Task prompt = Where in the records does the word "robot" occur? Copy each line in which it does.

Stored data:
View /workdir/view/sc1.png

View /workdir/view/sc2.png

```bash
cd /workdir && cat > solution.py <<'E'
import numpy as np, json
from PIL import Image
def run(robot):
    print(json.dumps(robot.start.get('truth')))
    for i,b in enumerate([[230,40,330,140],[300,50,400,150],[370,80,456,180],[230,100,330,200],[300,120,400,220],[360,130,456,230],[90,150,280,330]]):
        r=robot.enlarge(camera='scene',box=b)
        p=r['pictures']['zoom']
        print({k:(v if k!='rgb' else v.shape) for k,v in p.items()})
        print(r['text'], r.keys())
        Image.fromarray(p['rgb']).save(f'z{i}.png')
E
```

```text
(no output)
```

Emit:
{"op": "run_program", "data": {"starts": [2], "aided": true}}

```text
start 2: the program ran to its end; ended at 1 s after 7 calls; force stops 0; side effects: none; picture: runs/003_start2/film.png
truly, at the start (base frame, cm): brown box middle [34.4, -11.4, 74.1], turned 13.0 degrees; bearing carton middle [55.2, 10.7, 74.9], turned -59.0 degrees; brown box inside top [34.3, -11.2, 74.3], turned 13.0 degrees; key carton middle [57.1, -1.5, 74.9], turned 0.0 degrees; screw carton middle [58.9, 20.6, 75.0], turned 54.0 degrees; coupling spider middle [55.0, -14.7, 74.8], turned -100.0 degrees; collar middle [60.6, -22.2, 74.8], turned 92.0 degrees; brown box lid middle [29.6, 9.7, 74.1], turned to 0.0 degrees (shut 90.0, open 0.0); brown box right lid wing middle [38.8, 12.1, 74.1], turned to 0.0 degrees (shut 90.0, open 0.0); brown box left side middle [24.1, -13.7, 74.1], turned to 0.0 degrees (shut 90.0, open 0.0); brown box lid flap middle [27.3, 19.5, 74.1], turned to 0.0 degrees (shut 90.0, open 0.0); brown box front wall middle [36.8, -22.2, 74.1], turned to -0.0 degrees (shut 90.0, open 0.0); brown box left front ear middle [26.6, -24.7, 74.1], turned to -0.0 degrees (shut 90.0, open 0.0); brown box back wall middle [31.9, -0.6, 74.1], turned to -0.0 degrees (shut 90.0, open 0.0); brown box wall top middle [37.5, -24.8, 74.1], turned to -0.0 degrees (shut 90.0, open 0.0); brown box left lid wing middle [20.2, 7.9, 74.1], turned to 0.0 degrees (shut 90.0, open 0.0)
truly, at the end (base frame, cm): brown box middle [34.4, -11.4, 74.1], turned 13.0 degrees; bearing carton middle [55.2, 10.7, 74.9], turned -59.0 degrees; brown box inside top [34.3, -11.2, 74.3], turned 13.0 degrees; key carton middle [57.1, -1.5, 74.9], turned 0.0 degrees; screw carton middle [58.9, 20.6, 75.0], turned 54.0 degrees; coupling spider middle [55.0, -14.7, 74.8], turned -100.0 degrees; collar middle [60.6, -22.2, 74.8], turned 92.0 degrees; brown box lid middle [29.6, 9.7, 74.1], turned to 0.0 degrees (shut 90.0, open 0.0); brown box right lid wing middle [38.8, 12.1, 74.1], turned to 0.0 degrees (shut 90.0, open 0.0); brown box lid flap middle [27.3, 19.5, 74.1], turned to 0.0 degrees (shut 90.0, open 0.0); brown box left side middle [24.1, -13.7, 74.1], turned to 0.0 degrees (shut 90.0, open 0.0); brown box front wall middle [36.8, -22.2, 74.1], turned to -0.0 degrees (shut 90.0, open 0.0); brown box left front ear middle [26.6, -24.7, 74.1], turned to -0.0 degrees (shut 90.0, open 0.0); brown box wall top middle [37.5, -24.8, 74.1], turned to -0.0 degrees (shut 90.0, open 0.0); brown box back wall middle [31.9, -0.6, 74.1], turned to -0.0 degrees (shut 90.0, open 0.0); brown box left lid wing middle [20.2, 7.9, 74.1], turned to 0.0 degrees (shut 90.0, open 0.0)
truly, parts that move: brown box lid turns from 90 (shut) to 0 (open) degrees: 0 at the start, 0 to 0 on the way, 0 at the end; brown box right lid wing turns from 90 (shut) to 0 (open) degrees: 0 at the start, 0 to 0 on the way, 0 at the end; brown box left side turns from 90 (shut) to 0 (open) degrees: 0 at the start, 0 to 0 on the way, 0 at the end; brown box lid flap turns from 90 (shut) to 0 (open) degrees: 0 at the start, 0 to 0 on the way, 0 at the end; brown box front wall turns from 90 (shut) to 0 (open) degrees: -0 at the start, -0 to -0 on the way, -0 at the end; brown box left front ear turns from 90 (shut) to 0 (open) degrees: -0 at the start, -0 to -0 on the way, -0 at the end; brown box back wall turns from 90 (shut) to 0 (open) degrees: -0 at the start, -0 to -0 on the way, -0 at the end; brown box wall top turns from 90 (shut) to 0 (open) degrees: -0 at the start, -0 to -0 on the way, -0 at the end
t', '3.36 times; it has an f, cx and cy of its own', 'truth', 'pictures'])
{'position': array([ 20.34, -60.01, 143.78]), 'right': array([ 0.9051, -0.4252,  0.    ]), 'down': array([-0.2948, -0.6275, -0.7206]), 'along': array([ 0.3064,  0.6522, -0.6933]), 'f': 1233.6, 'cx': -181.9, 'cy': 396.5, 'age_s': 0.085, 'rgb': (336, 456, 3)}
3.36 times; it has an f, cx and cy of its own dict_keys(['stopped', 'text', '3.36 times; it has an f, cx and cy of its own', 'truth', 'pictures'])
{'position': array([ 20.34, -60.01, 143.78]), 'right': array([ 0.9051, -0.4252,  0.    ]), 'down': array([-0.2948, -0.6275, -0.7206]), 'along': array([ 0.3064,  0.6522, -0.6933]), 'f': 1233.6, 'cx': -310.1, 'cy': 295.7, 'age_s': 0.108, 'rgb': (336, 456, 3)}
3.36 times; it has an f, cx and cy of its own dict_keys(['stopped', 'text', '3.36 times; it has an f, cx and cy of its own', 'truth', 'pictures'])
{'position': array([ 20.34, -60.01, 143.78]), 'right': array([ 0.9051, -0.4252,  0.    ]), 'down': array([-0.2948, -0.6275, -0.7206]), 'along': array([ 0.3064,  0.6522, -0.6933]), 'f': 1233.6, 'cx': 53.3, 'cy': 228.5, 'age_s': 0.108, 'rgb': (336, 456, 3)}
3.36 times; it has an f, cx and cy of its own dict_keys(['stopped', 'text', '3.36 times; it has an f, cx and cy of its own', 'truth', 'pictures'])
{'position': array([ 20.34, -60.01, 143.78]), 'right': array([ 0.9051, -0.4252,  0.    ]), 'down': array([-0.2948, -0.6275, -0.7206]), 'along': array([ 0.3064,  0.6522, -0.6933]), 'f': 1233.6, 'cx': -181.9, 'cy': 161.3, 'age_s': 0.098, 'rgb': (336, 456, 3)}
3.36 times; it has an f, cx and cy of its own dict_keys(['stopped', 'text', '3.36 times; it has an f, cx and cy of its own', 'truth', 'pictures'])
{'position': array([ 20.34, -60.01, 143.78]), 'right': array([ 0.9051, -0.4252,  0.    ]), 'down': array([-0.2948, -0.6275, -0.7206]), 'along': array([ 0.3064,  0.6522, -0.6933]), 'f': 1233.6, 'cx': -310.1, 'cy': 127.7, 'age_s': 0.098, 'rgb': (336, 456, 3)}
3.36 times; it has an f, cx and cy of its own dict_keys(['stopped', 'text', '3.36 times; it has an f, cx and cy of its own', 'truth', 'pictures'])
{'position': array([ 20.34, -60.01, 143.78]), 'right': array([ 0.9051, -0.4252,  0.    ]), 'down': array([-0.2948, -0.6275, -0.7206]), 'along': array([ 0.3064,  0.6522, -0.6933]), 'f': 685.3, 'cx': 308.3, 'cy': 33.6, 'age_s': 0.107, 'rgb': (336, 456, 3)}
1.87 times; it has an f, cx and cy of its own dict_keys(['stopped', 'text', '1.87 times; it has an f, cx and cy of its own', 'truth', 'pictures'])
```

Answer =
def run(robot):
    print(json.dumps(robot.start.get('truth')))
        r=robot.enlarge(camera='scene',box=b)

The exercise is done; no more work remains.